Not the cow, although the cow has done a sterling job and deserves its flowers. Not the sheep, fine creatures though they are, standing in their flocks with the collective intelligence of a slightly damp sock. No. We’re talking about the goat.

Specifically, we’re talking about a wiry, narrow-eyed, fence-testing, bramble-consuming agent of chaos who was domesticated before any of the others, fed empires that would go on to invent philosophy and indoor plumbing, and still doesn’t get the recognition it deserves at the table, or the food industry podcast, or the nutritional discourse.

This is a corrective.

The Mountains That Started Everything

goats domestication

Picture the Zagros Mountains in what is now western Iran, roughly ten thousand years ago. The Younger Dryas has just wrapped up its final act of climatic misery, the ice is retreating, and humans are beginning to entertain the experimental idea that perhaps, instead of following prey until exhausted, they could try *keeping* some of it nearby and eating it when convenient.

The area lies at the eastern end of the Fertile Crescent, the region considered the cradle of agriculture and several early civilisations, and it is here, among the rocky slopes and dense scrub of the Zagros highlands, that the evidence for the earliest animal management by humans now points.

The animal in question was not a cow. Not a pig. Not a chicken.

It was the bezoar ibex, the wild ancestor of every domestic goat living today, and initial goat domestication is documented in the highlands of western Iran at ten thousand calibrated calendar years ago, with a distinct shift to selective harvesting of subadult males marking the transition from hunting to herding of the species.

The close relationship between these early herders and goats can be seen in the very foundations of the settlement itself, with several bricks from the archaeological site of Ganj Dareh bearing the imprint of cloven goat hooves.

These weren’t just incidental impressions. These were the hoofprints of the deal. The goat wrote its signature into the walls of civilisation ten millennia before we got round to inventing writing.

Because the advent of livestock domestication helped pave the way for larger populations and complex societies, animal geneticist David MacHugh describes Ganj Dareh as “the ‘ground zero’ for goat domestication, or close to it”, one of the pivotal moments in prehistory.

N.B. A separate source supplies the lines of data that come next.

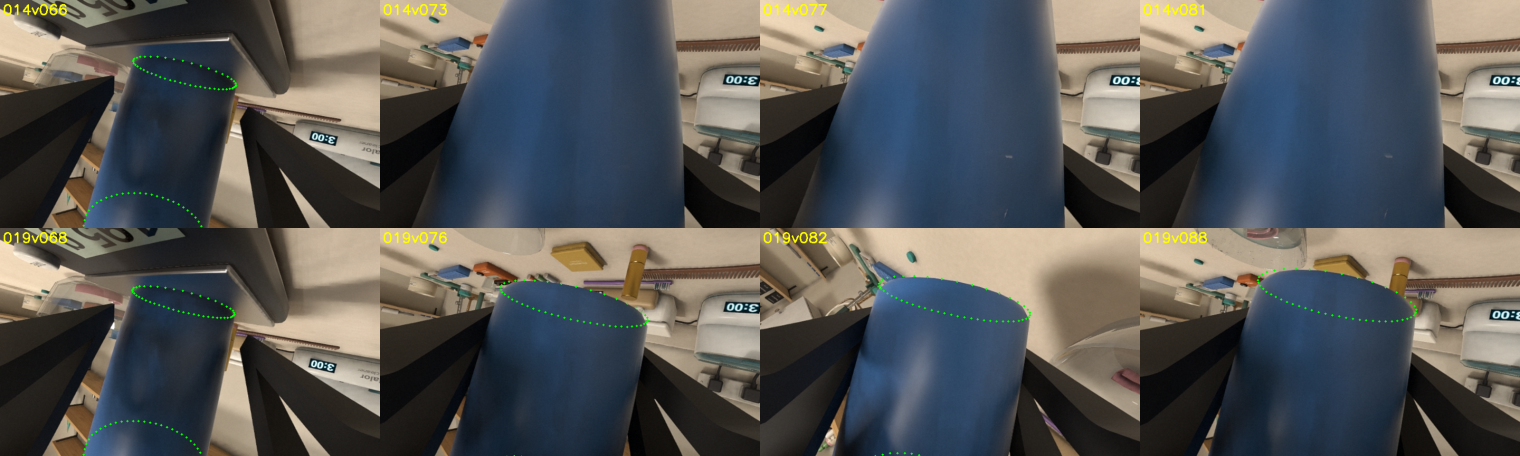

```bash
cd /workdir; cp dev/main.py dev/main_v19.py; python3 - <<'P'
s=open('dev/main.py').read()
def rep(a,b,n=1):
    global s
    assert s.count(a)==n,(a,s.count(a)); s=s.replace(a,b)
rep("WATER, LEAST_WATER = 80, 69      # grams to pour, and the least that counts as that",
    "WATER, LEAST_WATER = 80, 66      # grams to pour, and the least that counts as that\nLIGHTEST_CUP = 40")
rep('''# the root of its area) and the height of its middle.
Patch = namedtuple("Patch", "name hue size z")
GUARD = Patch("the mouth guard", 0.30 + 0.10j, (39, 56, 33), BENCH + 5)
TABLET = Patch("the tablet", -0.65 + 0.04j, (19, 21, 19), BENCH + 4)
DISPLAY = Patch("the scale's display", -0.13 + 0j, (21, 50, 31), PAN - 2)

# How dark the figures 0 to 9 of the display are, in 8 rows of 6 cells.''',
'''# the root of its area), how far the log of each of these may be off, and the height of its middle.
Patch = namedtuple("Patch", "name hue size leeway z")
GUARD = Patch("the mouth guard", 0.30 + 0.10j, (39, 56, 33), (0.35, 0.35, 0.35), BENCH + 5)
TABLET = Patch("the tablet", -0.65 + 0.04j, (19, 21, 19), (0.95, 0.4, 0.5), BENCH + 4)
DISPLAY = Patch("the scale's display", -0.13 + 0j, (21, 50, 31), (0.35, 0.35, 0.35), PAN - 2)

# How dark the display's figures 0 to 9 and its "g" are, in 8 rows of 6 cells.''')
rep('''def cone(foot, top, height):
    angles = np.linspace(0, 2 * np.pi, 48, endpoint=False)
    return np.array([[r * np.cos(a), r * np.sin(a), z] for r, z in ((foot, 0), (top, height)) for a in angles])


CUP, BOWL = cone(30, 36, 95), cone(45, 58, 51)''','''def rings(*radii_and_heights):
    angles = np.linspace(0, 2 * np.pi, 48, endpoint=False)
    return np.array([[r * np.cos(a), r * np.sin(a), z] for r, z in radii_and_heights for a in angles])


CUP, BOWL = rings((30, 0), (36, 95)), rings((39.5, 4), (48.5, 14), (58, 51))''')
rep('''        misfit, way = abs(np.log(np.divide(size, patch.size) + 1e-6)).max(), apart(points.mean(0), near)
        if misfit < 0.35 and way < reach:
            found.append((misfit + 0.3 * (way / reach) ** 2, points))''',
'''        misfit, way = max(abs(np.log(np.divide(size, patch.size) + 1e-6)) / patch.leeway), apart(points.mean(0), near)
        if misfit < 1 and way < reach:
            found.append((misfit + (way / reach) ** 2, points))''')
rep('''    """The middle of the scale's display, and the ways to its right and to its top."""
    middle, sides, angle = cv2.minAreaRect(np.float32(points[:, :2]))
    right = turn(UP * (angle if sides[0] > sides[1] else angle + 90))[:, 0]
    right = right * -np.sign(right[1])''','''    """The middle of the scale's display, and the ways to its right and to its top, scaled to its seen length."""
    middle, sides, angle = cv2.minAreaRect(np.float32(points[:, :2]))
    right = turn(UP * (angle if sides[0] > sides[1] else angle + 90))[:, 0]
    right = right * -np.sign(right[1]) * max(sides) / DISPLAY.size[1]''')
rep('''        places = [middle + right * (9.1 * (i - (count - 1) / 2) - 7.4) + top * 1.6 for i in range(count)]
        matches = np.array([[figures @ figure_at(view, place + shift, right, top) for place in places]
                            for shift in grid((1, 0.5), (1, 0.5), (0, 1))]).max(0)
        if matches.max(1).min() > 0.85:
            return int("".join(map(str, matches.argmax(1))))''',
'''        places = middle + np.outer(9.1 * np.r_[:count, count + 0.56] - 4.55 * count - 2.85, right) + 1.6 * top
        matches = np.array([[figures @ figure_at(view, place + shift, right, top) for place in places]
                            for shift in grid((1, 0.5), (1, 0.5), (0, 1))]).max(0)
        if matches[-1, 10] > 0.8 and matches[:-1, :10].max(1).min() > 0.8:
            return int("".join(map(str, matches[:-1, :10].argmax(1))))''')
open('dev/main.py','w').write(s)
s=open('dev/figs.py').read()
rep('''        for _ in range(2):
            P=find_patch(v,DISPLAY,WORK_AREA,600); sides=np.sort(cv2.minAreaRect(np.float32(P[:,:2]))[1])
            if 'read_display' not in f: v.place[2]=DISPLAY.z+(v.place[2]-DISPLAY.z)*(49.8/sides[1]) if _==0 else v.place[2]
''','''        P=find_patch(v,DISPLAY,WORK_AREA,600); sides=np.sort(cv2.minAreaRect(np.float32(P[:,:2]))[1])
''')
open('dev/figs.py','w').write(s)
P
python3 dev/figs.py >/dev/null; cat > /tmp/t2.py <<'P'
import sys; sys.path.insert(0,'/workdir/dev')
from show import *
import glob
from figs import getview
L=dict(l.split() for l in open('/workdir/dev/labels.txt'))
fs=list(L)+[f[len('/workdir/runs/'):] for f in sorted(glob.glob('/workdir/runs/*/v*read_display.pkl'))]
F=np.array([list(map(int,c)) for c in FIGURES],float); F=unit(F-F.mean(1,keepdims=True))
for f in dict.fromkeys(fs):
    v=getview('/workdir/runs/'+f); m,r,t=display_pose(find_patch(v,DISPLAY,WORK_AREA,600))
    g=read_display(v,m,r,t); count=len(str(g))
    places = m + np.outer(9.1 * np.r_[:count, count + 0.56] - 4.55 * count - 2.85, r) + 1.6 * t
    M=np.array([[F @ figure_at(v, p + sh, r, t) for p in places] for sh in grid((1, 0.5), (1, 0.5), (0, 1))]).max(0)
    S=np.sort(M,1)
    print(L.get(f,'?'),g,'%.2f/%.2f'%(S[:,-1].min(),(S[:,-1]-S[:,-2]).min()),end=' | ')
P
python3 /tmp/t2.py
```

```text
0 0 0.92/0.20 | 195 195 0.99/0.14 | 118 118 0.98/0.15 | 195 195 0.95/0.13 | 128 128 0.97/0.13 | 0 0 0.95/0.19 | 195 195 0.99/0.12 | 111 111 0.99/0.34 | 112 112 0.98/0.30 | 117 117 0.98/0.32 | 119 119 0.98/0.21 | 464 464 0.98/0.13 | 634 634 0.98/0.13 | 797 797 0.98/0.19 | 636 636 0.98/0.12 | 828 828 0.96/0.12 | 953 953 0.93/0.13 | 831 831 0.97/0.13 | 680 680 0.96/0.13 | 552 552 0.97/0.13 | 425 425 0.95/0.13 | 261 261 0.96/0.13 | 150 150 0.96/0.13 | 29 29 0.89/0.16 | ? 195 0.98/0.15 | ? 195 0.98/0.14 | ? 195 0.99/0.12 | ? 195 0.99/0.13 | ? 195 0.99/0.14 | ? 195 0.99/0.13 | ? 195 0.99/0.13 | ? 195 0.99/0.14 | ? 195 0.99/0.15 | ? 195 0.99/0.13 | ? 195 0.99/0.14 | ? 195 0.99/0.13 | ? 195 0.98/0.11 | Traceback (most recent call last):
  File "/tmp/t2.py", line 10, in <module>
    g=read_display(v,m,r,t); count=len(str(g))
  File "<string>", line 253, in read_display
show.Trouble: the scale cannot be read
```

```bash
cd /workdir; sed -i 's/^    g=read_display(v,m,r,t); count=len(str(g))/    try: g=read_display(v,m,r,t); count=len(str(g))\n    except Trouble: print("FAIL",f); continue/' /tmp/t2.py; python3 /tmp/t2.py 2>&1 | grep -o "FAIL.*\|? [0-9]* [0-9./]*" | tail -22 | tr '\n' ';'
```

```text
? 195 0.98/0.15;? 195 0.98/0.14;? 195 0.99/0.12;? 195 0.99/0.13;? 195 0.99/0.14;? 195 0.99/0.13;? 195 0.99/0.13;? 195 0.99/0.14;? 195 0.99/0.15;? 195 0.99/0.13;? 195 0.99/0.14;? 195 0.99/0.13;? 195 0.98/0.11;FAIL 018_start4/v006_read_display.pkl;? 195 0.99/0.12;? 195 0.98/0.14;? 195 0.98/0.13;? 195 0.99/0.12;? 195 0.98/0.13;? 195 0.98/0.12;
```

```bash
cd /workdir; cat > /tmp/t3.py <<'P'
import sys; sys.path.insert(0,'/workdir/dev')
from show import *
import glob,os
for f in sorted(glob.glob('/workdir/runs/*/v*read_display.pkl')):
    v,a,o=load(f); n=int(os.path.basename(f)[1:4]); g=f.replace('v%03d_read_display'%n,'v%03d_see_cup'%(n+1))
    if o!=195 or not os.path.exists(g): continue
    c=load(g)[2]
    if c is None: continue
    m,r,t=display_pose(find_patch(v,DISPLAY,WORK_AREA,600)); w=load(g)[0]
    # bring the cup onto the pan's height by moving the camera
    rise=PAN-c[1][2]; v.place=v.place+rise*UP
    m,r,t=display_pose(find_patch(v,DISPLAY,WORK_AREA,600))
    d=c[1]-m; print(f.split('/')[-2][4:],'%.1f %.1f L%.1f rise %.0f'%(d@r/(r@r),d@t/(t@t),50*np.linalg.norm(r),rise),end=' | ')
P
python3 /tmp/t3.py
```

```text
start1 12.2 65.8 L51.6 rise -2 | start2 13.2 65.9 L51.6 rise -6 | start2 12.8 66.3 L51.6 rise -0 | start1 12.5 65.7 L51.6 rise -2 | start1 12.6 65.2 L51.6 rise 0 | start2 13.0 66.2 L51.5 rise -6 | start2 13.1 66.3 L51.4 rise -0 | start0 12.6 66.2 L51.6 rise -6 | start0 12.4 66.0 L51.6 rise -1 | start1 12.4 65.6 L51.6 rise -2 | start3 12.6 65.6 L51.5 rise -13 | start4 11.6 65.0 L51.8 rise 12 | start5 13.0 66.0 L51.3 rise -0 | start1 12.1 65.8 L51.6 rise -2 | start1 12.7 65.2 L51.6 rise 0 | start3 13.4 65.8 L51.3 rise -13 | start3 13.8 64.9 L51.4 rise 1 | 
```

That’s not a small claim. That’s the goat taking partial credit for Athens, Rome, and eventually the internet. And we think they can’t read.

The early herders were already practicing intelligent husbandry from the start. Hunters and herders target different kinds of animals. Hunters are after the big return, so they go for large adults. Herders care less about individual size, focusing on keeping females alive to sustain and grow the herd. The bone evidence shows this shift clearly, fewer large males, more older females, a herd being managed rather than hunted.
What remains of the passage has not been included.